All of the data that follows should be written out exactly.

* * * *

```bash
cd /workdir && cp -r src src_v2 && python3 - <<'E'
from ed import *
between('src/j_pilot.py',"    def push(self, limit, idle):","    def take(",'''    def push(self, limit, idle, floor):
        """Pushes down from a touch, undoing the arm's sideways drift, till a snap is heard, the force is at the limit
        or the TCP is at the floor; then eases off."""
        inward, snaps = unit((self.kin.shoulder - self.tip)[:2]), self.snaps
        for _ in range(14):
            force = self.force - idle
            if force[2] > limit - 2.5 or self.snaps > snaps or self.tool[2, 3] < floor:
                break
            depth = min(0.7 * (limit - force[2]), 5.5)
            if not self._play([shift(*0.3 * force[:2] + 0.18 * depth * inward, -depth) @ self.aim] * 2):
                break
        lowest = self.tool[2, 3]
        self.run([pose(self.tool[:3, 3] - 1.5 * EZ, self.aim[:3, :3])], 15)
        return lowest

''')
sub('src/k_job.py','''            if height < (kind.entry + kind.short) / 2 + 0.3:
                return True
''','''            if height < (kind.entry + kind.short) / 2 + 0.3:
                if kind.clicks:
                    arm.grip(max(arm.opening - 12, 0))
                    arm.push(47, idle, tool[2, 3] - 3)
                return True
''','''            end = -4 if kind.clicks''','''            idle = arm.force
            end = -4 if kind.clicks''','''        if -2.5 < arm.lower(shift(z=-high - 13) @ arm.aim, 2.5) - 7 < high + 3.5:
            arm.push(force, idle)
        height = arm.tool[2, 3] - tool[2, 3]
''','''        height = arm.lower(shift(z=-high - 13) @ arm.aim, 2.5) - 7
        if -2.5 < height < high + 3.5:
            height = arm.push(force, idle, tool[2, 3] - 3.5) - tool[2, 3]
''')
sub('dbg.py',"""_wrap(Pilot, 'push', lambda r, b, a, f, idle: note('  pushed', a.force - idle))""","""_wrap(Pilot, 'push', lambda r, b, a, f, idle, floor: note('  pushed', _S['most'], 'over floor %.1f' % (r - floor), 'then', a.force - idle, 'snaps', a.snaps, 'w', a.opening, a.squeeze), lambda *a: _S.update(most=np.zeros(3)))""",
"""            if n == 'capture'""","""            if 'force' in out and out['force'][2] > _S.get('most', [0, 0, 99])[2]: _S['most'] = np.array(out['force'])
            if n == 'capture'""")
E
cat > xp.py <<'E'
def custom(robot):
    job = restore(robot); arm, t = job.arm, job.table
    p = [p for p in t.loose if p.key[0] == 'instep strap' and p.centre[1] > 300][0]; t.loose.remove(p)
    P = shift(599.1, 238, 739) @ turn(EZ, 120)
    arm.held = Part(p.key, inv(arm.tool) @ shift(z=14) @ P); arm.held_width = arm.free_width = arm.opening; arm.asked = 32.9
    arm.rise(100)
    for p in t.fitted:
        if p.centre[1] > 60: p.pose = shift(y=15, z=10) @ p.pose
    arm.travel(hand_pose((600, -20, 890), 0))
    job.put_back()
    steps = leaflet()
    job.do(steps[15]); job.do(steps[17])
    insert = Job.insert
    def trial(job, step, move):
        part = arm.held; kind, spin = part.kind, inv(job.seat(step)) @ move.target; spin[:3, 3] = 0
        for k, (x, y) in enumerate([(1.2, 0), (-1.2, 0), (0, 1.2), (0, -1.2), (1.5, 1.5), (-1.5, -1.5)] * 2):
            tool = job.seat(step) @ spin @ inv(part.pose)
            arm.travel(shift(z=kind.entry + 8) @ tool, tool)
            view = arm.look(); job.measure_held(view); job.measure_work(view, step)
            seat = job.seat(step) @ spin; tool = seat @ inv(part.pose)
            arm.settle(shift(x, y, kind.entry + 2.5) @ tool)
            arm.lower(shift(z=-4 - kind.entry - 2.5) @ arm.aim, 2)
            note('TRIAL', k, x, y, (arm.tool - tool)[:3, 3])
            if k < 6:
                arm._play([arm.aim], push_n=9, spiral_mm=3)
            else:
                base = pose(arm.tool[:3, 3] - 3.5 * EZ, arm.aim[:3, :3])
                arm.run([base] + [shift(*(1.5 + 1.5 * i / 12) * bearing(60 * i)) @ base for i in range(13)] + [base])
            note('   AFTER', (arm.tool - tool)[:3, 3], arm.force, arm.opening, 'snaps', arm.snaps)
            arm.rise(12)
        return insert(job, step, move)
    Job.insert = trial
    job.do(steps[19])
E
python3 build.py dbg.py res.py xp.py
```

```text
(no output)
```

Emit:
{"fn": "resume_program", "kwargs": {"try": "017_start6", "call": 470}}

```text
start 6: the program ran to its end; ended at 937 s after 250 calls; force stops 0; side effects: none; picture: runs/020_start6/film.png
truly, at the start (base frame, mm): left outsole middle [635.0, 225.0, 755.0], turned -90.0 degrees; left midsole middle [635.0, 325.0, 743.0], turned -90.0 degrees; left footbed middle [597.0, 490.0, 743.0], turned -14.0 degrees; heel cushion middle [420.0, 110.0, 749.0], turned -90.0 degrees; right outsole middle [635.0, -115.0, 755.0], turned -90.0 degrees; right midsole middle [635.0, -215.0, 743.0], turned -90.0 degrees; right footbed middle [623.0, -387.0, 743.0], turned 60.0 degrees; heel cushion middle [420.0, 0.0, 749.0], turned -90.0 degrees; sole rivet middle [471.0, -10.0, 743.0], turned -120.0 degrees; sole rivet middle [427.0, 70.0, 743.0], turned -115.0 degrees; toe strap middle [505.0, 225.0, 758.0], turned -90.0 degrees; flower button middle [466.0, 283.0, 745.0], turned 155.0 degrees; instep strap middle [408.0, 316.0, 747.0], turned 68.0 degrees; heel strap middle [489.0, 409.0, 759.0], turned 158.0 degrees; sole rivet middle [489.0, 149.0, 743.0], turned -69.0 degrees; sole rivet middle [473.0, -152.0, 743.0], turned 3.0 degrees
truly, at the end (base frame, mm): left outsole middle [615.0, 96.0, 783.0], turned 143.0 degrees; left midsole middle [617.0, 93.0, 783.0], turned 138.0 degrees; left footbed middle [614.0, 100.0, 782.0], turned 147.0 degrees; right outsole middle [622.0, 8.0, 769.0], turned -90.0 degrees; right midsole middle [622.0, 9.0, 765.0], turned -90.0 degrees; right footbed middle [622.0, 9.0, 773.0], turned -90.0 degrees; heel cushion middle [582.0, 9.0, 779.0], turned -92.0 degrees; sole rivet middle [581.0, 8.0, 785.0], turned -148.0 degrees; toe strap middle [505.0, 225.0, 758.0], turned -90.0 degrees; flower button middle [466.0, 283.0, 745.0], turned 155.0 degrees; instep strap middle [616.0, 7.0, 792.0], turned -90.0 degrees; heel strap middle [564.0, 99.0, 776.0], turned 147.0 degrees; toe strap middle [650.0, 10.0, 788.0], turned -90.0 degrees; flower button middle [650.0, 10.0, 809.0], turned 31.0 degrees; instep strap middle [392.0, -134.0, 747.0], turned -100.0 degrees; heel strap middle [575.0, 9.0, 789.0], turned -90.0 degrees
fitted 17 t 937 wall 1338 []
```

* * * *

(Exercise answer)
```bash
cd /workdir && cp -r src src_v2 && python3 - <<'E'
from ed import *
between('src/j_pilot.py',"    def push(self, limit, idle):","    def take(",'''    def push(self, limit, idle, floor):
        """Pushes down from a touch, undoing the arm's sideways drift, till a snap is heard, the force is at the limit
        or the TCP is at the floor; then eases off."""
        inward, snaps = unit((self.kin.shoulder - self.tip)[:2]), self.snaps
        for _ in range(14):
            force = self.force - idle
            if force[2] > limit - 2.5 or self.snaps > snaps or self.tool[2, 3] < floor:
                break
            depth = min(0.7 * (limit - force[2]), 5.5)
            if not self._play([shift(*0.3 * force[:2] + 0.18 * depth * inward, -depth) @ self.aim] * 2):
                break
        lowest = self.tool[2, 3]
        self.run([pose(self.tool[:3, 3] - 1.5 * EZ, self.aim[:3, :3])], 15)
        return lowest

''')
sub('src/k_job.py','''            if height < (kind.entry + kind.short) / 2 + 0.3:
                return True
''','''            if height < (kind.entry + kind.short) / 2 + 0.3:
                if kind.clicks:
                    arm.grip(max(arm.opening - 12, 0))
                    arm.push(47, idle, tool[2, 3] - 3)
                return True
''','''            end = -4 if kind.clicks''','''            idle = arm.force
            end = -4 if kind.clicks''','''        if -2.5 < arm.lower(shift(z=-high - 13) @ arm.aim, 2.5) - 7 < high + 3.5:
            arm.push(force, idle)
        height = arm.tool[2, 3] - tool[2, 3]
''','''        height = arm.lower(shift(z=-high - 13) @ arm.aim, 2.5) - 7
        if -2.5 < height < high + 3.5:
            height = arm.push(force, idle, tool[2, 3] - 3.5) - tool[2, 3]
''')
sub('dbg.py',"""_wrap(Pilot, 'push', lambda r, b, a, f, idle: note('  pushed', a.force - idle))""","""_wrap(Pilot, 'push', lambda r, b, a, f, idle, floor: note('  pushed', _S['most'], 'over floor %.1f' % (r - floor), 'then', a.force - idle, 'snaps', a.snaps, 'w', a.opening, a.squeeze), lambda *a: _S.update(most=np.zeros(3)))""",
"""            if n == 'capture'""","""            if 'force' in out and out['force'][2] > _S.get('most', [0, 0, 99])[2]: _S['most'] = np.array(out['force'])
            if n == 'capture'""")
E
cat > xp.py <<'E'
def custom(robot):
    job = restore(robot); arm, t = job.arm, job.table
    p = [p for p in t.loose if p.key[0] == 'instep strap' and p.centre[1] > 300][0]; t.loose.remove(p)
    P = shift(599.1, 238, 739) @ turn(EZ, 120)
    arm.held = Part(p.key, inv(arm.tool) @ shift(z=14) @ P); arm.held_width = arm.free_width = arm.opening; arm.asked = 32.9
    arm.rise(100)
    for p in t.fitted:
        if p.centre[1] > 60: p.pose = shift(y=15, z=10) @ p.pose
    arm.travel(hand_pose((600, -20, 890), 0))
    job.put_back()
    steps = leaflet()
    job.do(steps[15]); job.do(steps[17])
    insert = Job.insert
    def trial(job, step, move):
        part = arm.held; kind, spin = part.kind, inv(job.seat(step)) @ move.target; spin[:3, 3] = 0
        for k, (x, y) in enumerate([(1.2, 0), (-1.2, 0), (0, 1.2), (0, -1.2), (1.5, 1.5), (-1.5, -1.5)] * 2):
            tool = job.seat(step) @ spin @ inv(part.pose)
            arm.travel(shift(z=kind.entry + 8) @ tool, tool)
            view = arm.look(); job.measure_held(view); job.measure_work(view, step)
            seat = job.seat(step) @ spin; tool = seat @ inv(part.pose)
            arm.settle(shift(x, y, kind.entry + 2.5) @ tool)
            arm.lower(shift(z=-4 - kind.entry - 2.5) @ arm.aim, 2)
            note('TRIAL', k, x, y, (arm.tool - tool)[:3, 3])
            if k < 6:
                arm._play([arm.aim], push_n=9, spiral_mm=3)
            else:
                base = pose(arm.tool[:3, 3] - 3.5 * EZ, arm.aim[:3, :3])
                arm.run([base] + [shift(*(1.5 + 1.5 * i / 12) * bearing(60 * i)) @ base for i in range(13)] + [base])
            note('   AFTER', (arm.tool - tool)[:3, 3], arm.force, arm.opening, 'snaps', arm.snaps)
            arm.rise(12)
        return insert(job, step, move)
    Job.insert = trial
    job.do(steps[19])
E
python3 build.py dbg.py res.py xp.py
```

```text
(no output)
```

Emit:
{"fn": "resume_program", "kwargs": {"try": "017_start6", "call": 470}}

```text
start 6: the program ran to its end; ended at 937 s after 250 calls; force stops 0; side effects: none; picture: runs/020_start6/film.png
truly, at the start (base frame, mm): left outsole middle [635.0, 225.0, 755.0], turned -90.0 degrees; left midsole middle [635.0, 325.0, 743.0], turned -90.0 degrees; left footbed middle [597.0, 490.0, 743.0], turned -14.0 degrees; heel cushion middle [420.0, 110.0, 749.0], turned -90.0 degrees; right outsole middle [635.0, -115.0, 755.0], turned -90.0 degrees; right midsole middle [635.0, -215.0, 743.0], turned -90.0 degrees; right footbed middle [623.0, -387.0, 743.0], turned 60.0 degrees; heel cushion middle [420.0, 0.0, 749.0], turned -90.0 degrees; sole rivet middle [471.0, -10.0, 743.0], turned -120.0 degrees; sole rivet middle [427.0, 70.0, 743.0], turned -115.0 degrees; toe strap middle [505.0, 225.0, 758.0], turned -90.0 degrees; flower button middle [466.0, 283.0, 745.0], turned 155.0 degrees; instep strap middle [408.0, 316.0, 747.0], turned 68.0 degrees; heel strap middle [489.0, 409.0, 759.0], turned 158.0 degrees; sole rivet middle [489.0, 149.0, 743.0], turned -69.0 degrees; sole rivet middle [473.0, -152.0, 743.0], turned 3.0 degrees
truly, at the end (base frame, mm): left outsole middle [615.0, 96.0, 783.0], turned 143.0 degrees; left midsole middle [617.0, 93.0, 783.0], turned 138.0 degrees; left footbed middle [614.0, 100.0, 782.0], turned 147.0 degrees; right outsole middle [622.0, 8.0, 769.0], turned -90.0 degrees; right midsole middle [622.0, 9.0, 765.0], turned -90.0 degrees; right footbed middle [622.0, 9.0, 773.0], turned -90.0 degrees; heel cushion middle [582.0, 9.0, 779.0], turned -92.0 degrees; sole rivet middle [581.0, 8.0, 785.0], turned -148.0 degrees; toe strap middle [505.0, 225.0, 758.0], turned -90.0 degrees; flower button middle [466.0, 283.0, 745.0], turned 155.0 degrees; instep strap middle [616.0, 7.0, 792.0], turned -90.0 degrees; heel strap middle [564.0, 99.0, 776.0], turned 147.0 degrees; toe strap middle [650.0, 10.0, 788.0], turned -90.0 degrees; flower button middle [650.0, 10.0, 809.0], turned 31.0 degrees; instep strap middle [392.0, -134.0, 747.0], turned -100.0 degrees; heel strap middle [575.0, 9.0, 789.0], turned -90.0 degrees
fitted 17 t 937 wall 1338 []
```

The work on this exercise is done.